John’s fingers followed Henry’s spine, down, down. They paused. Henry could hear the clink of the glass stopper, then the cool oil, slick against John’s fingers, pressing against him, opening him up. His cock twitched against the other man’s abdomen.

“You like that.”

“God. I do.”

“Let’s try a little more, then.”

John’s hands steadied him. Guided him onto the head of his cock. Henry exhaled, sinking down. Down. Feeling his body open up so intimately… Feeling that pressure, so right, so perfect

“God.” He caught John’s face in his hands. “You’re perfect, John. You’re so utterly perfect.”

They kissed again. They didn’t stop kissing.

John’s hands came to Henry’s hips. They moved, awkwardly at first, learning each other, learning the rhythm of each other’s thrusts. Then less awkwardly—John wrapping one arm around Henry’s waist, his other hand finding Henry’s aching cock. His fingers felt like encouragement, and Henry gave himself over to the feel of them. Their shoulders grew hot, then slick with sweat. Every thrust was a perfect pleasure, stoking fires that could never be banked.

Had he thought the air cold? It was hot and humid, scented with their mixing musk, the silence broken by John’s gasps of pleasure.

Henry was doing this to him. Squeezing him. Riding him. He could feel the other man’s muscles tense. Feel John’s arm squeeze him. He felt a spurt of heat, heard John let out a groan of surprise, then thrust hard, hard inside him.

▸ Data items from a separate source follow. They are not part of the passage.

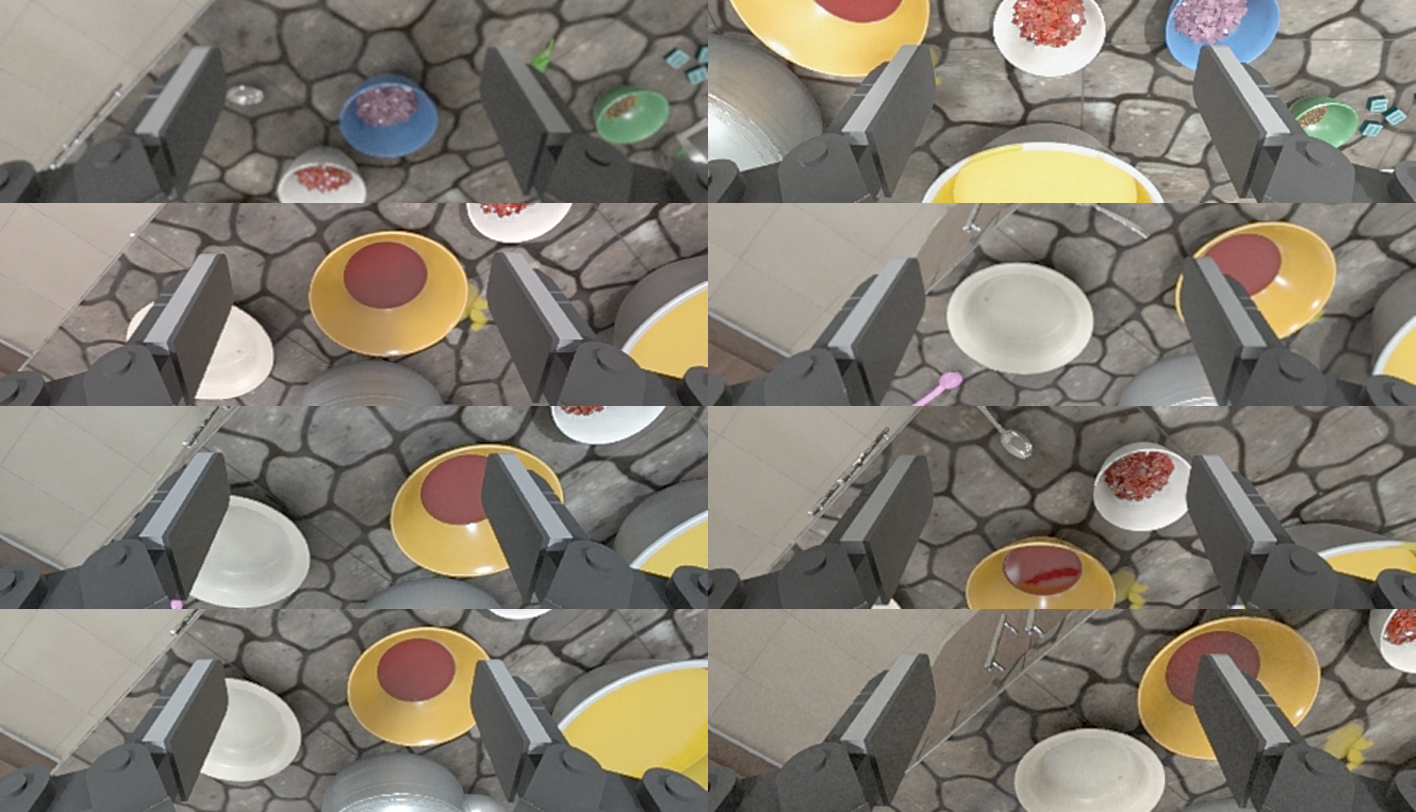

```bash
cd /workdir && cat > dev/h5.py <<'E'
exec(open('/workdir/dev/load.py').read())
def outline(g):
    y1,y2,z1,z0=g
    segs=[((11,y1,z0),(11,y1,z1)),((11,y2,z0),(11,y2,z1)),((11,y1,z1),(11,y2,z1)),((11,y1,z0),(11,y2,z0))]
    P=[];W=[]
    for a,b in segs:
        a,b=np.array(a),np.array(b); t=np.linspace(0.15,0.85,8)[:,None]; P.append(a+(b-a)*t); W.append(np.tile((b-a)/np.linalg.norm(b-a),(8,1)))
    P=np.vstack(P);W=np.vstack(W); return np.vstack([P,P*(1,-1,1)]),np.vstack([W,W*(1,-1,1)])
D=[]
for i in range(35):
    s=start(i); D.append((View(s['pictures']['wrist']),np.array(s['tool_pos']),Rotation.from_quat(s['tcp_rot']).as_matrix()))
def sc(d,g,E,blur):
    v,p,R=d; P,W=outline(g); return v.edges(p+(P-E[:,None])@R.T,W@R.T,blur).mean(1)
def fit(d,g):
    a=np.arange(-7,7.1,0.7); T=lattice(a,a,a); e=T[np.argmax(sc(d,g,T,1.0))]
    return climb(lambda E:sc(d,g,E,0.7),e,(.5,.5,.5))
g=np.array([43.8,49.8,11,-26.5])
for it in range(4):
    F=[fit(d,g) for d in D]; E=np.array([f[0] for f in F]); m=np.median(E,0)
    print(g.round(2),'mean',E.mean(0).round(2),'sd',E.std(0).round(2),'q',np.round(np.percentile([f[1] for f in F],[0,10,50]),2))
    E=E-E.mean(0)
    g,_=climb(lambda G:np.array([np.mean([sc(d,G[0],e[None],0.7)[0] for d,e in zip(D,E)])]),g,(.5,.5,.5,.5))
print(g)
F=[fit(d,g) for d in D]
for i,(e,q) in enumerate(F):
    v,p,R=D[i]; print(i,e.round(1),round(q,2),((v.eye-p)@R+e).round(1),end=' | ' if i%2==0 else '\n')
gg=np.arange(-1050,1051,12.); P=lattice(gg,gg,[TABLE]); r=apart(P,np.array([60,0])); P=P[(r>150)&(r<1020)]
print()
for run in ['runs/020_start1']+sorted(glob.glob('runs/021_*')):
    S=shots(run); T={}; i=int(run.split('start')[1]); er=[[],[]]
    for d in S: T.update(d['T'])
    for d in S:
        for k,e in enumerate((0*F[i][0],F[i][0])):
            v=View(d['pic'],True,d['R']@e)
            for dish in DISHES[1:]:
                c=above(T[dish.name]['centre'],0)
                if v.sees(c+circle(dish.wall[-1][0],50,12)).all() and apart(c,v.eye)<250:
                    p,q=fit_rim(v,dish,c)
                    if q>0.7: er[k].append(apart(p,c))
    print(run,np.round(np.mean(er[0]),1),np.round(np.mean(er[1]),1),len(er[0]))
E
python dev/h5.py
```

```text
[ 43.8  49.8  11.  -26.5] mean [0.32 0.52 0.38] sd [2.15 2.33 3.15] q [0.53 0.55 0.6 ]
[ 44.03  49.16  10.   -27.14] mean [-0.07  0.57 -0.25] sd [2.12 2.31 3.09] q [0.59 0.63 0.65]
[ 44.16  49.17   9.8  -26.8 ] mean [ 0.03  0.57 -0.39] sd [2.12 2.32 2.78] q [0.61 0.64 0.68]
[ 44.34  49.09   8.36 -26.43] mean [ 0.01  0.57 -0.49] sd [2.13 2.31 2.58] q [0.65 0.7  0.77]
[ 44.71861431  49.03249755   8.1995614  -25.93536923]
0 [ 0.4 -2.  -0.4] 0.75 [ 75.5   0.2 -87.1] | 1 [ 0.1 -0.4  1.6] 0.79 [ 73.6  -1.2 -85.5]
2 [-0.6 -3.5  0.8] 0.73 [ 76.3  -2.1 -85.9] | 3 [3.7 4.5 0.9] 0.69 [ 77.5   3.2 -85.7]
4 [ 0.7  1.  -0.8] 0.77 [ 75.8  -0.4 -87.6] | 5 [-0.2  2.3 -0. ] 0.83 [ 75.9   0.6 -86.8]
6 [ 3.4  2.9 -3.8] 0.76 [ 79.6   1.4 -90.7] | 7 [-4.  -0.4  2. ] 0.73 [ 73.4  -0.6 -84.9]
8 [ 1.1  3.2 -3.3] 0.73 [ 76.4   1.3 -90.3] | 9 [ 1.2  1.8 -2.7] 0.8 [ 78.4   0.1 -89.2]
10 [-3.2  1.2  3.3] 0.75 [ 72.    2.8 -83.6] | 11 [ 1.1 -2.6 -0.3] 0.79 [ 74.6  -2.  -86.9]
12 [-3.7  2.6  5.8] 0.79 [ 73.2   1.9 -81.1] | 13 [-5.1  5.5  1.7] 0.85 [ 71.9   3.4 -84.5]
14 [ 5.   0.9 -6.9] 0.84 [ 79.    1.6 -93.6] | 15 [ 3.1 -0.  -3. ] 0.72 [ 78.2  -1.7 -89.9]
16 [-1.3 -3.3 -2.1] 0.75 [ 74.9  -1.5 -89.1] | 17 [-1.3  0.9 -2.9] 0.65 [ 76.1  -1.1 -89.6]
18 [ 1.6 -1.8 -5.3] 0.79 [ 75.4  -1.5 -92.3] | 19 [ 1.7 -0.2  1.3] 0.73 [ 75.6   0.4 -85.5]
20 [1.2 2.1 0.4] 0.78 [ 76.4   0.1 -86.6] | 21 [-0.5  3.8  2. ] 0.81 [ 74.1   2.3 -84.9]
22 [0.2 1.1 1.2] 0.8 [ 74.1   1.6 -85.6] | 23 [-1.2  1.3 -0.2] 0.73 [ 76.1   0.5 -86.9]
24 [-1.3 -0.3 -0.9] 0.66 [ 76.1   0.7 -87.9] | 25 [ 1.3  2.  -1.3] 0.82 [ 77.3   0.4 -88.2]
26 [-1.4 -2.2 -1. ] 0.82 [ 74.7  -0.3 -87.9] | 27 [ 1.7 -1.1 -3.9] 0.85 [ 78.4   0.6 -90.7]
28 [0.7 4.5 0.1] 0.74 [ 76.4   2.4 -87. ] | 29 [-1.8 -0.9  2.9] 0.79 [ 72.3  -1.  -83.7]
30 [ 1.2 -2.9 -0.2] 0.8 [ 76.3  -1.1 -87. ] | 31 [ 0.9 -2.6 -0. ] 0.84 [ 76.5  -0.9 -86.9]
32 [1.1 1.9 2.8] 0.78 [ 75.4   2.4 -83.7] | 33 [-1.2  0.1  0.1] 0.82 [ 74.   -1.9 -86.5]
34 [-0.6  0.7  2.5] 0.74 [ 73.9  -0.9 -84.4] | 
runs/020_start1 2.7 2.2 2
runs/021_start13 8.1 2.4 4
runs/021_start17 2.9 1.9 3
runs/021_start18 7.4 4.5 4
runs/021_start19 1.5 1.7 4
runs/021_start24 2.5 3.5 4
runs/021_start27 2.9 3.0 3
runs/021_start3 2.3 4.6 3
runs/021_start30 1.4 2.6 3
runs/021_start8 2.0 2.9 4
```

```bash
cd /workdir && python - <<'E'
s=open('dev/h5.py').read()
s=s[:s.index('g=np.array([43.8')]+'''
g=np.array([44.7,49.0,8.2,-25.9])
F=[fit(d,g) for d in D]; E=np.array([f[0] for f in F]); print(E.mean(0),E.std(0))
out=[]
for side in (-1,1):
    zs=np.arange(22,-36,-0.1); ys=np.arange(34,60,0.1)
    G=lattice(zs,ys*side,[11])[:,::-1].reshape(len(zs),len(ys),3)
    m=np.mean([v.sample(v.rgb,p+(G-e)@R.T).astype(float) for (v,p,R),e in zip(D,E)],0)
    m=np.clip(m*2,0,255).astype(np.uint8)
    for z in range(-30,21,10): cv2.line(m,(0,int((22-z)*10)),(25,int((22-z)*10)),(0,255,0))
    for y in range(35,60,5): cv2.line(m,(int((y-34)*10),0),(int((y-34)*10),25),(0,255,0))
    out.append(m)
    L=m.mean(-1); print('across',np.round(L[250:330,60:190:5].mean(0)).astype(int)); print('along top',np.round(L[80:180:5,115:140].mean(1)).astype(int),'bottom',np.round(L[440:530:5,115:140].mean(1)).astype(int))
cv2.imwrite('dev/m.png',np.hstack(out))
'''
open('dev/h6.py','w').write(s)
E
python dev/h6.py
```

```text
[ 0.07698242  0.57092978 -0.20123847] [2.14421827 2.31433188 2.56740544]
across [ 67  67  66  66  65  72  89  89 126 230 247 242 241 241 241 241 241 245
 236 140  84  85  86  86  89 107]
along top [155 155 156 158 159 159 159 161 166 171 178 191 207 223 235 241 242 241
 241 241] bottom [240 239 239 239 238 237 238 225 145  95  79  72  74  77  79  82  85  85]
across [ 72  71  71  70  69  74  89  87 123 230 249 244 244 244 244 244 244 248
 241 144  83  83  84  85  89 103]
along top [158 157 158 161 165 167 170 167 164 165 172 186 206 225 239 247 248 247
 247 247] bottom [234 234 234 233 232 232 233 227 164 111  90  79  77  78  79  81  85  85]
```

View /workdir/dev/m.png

He rode out the other man’s pleasure, the groans, until John was a gasping, wrung-out mess.

“Henry.”

“Yes?” He could not hide his own delighted pleasure.

“How close are you?”

“Very close. I should say

John cut him off with a kiss. He hadn’t yet withdrawn from his body. His hand closed around Henry’s cock with an almost possessive groan. He pumped once, twice, his kiss hard and demanding. Henry thought of the feel of John inside him, thrusting, groaning, being laid bare

Very close. He was very close. He was—oh God. He spilled over the edge, his wet semen painting them both. For a second, his mind could not function. There was nothing but that achingly perfect pleasure. The absolute joy of touching someone he knew so well. Someone who trusted him. Who believed in him. Someone who thought that he could be so much. It couldn’t be better.

Then John kissed him. “Let me find a cloth.”

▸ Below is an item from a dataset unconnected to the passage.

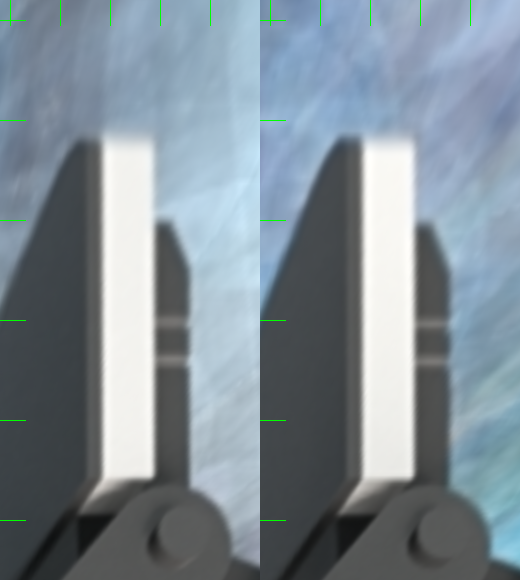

It was better. There was a little water still in the canteen, and even though it was half-freezing, having someone take care of him with such tenderness, being able to return the favor… It undid Henry. More even than the sex.

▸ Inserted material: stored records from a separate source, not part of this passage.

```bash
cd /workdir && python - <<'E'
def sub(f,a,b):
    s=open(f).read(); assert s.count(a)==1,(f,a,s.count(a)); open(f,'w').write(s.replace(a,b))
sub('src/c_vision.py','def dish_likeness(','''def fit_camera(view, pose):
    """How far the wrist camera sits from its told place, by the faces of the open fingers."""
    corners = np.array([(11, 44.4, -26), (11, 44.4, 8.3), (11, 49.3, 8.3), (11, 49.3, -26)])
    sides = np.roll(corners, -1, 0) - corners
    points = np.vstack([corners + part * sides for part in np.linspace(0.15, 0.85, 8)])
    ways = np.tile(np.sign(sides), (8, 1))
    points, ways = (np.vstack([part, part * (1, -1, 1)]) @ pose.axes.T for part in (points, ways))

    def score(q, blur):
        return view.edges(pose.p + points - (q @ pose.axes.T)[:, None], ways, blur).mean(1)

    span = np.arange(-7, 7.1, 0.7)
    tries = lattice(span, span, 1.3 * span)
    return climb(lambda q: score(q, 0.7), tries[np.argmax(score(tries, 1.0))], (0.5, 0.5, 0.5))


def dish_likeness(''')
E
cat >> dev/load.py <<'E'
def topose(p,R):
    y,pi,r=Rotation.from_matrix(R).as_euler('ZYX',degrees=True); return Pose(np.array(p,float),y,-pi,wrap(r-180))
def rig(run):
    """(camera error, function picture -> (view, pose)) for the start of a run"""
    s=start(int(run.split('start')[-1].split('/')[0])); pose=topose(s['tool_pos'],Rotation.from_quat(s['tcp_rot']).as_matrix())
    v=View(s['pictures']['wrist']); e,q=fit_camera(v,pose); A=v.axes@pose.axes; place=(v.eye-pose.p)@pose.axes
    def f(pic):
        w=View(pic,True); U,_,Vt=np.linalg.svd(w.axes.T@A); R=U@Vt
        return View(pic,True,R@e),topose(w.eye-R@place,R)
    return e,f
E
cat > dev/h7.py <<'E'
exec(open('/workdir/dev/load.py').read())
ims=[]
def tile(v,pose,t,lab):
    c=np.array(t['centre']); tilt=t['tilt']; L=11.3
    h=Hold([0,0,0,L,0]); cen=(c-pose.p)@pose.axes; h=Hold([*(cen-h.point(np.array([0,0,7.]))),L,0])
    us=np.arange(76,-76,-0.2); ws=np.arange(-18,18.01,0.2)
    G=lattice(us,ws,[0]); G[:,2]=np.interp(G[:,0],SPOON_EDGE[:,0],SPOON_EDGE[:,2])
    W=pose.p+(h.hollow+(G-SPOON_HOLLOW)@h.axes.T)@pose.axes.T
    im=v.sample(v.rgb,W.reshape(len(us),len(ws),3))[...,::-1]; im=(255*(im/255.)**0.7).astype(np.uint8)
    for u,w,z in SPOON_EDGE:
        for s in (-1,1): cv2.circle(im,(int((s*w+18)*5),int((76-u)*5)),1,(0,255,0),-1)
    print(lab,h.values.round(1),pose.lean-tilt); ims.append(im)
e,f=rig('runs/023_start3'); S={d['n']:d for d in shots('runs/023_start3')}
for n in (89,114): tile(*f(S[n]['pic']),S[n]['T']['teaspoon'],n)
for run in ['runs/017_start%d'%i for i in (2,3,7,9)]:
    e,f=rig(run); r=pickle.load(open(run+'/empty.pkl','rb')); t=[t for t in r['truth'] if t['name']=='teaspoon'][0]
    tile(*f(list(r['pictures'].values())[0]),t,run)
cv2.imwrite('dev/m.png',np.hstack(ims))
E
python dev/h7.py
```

They curled up in the blankets afterward. Their arms, curled around one another, spoke all the words they had not yet said.

It hadn’t been goodbye. It had been everything Henry wanted—desire, affection, a promise of what they could have.

It had been a promise of an illusion, like saying the cheese was delicious. No matter how their bodies had lied, the truth was simple. Henry looked into John’s eyes afterward, trying to find the right words to say.

John found them first. “You’re going back.”

“I’m going back.” Henry shut his eyes. “You’re necessary, John. I need to know that I’m necessary, too. That I can be…” He trailed off.

He didn’t have to finish the sentence.

John trailed his fingers along his shoulder. “We hold these truths to be self-evident,” he whispered, “that all men are created equal, that they are endowed by their Creator with certain unalienable rights, that among these are life, liberty, and the pursuit of…”

John trailed off, shutting his eyes. For one heart-stopping moment, Henry wanted to be the thing John was pursuing. He wanted to be on that list of vital necessities. He wanted to dream that he could be so important.

“Home,” John said instead. “The pursuit of home.”

It wasn’t home in the Declaration, but happiness. Happiness was here. It was evident in the flutter of John’s fingers down his arm, the way their bodies fit together. Happiness was laughing with a man who let their conversation ebb and flow and never called him an idiot for the rapidly turning tide of his thoughts.

Happiness was this journey, and it was coming to an end.

Henry shut his eyes and tried to imagine going back to England. Back to his family. Nothing, still.

“Go,” John whispered, brushing his hair back. “Pursue.”